A company controlled by Cement Roadstone Holdings Ltd made payments to a business owned by the family of former Taoiseach Mr Charles Haughey, according to a submission to the Flood planning tribunal.
The submission has been made by the Blessington Heritage Trust, which is seeking to have the tribunal investigate the sale of State land at Glen Ding Wood, in Blessington, Co Wicklow, to Road stone Dublin Ltd (a CRH subsidiary), and its subsequent rezoning by Wicklow County Council.
It has asked the tribunal to inquire into the alleged "favourable treatment" shown by the State and Wicklow County Council to the cement company.
Payments totalling £18,150 were made by Irish Industrial Explosives Ltd, an associate company of CRH, to Geo Engineering, which was owned by Mr Conor Haughey and Ms Eimear Haughey, The Irish Times has learned.
Geo Engineering was incorporated in October 1982 and was dissolved in the early 1990s by the Companies Office. The payments were made between January 1983 and March 1984 and were for "geo-technical consultancy and surveying services", according to a spokesman for CRH. The company was not aware that it or any of its subsidiaries had employed the services of any other companies linked to Mr Haughey or members of his family, he said.
The Blessington Heritage Trust has told the tribunal, which resumes today, that the 147 acres of land at Glen Ding Woods, including sand and gravel deposits, was worth more than £50 million, but was sold by the State for £1.25 million.
An interested party who discovered the pending sale by accident was told by the Department of Energy the land had been sold a full six months before the sale was officially completed.
It has also emerged that a tract of land beside Glen Ding Woods, which was bought by Roadstone Dublin Ltd in 1969, was not registered in its name until recently.

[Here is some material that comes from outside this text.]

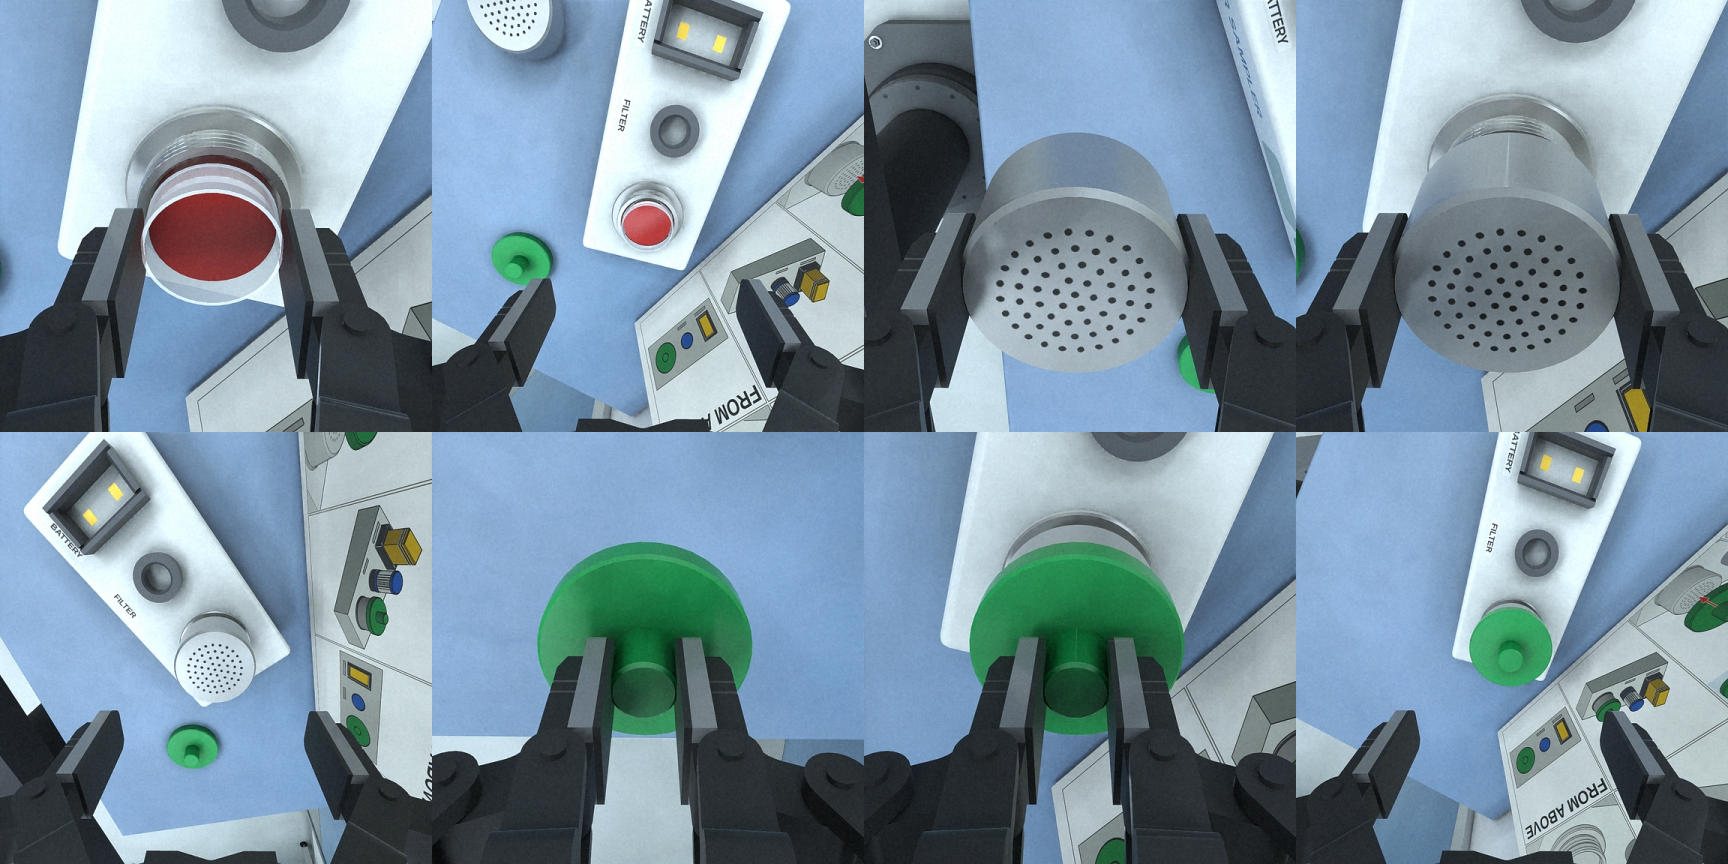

The company received planning permission to quarry the land in 1970, but Land Registry records have shown that the land remained in the ownership of the Department of Agriculture, according to the submission.
In a statement, the company said "due to an administrative oversight, some 70 acres of land purchased by the company during the 1970s were not subsequently registered in Roadstone's name. The Chief State Solicitor's Office has confirmed that these lands are in the full ownership of the company and the lands have been reregistered."
The Blessington Heritage Trust has also stated that the late Mr Des Traynor, who was chairman of CRH when the purchase was made, operated the Ansbacher deposits from CRH headquarters at 42 Fitzwilliam Square, Dublin, at that time. The Dunnes Payments to Politicians Tribunal was told the Fitzwilliam Square address appeared on the heading of instructions which Mr Traynor sent to the Guinness & Mahon Bank regarding the Ansbacher accounts.
Following Mr Traynor's death in 1994, the tribunal was told, the files relating to the secret accounts were removed from CRH headquarters.